6. Decline and dispersal. From 1931 to 1951, the Gallows Hill bonfires ebbed and flowed and ebbed again. The Boston Globe coverage of July Fourth festivities in the region shows what happened at the beginning of the era very clearly. In 1931, there was another “huge Salem bonfire stack”, so momentous that it required round-the-clock guards before the big night, while in 1932, both Boston and Salem abandoned their “bonfires of yore” at the onset of the Depression: for the first time in many years, there will be no mammoth stack in Salem. Several places have taken the money to buy railroad ties and cut them into stove lengths to give to the needy when the cold weather arrives. This strikes me as a pretty straightforward illustration of just one little consequence of the decade’s economic crisis!
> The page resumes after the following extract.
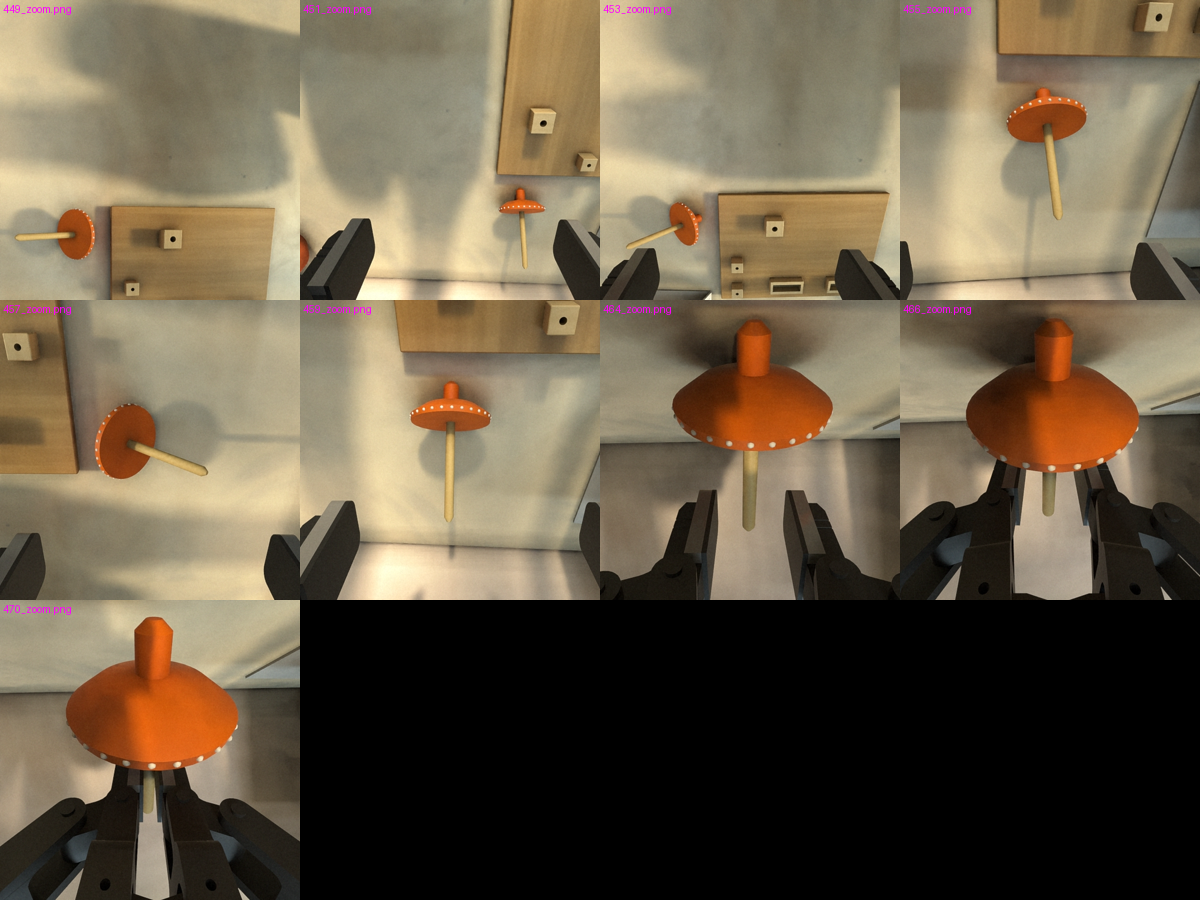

The bonfires resumed from 1937 to 1940, but they were much smaller and Salem was just briefly mentioned along with other communities in a Fourth of July roundup by the local papers. After World War II, everyone wanted to build a big celebratory bonfire, and Salem’s attracted a crowd of 60,000 in 1946, but in the next year (gasp) neighboring Danvers had a bigger stack and a bigger crowd. The Life photographs look a bit memorialistic in this context, but Salem natives tell me that the bonfires continued into the 1950s and early 1960s. What is clear from personal reminiscences is that Gallows Hill was no longer alone from this point on: there were smaller bonfires built in other parts of town: Collins Cove, Dead Horse Beach in the Willows, along the river in North Salem. So the bonfires (and the competition?) continued as an expression of neighborhood and community spirit, tapped down but still very traditional.

Bonfire Depression collage

7. Appendix: is there an (unfortunate) connection between Salem’s famous bonfires and that OTHER big Salem event, resulting in the common misconception—still very much alive today—that the accused witches of 1692 were burned on Gallows Hill?  I can’t tell you how many national headlines I read like the one below!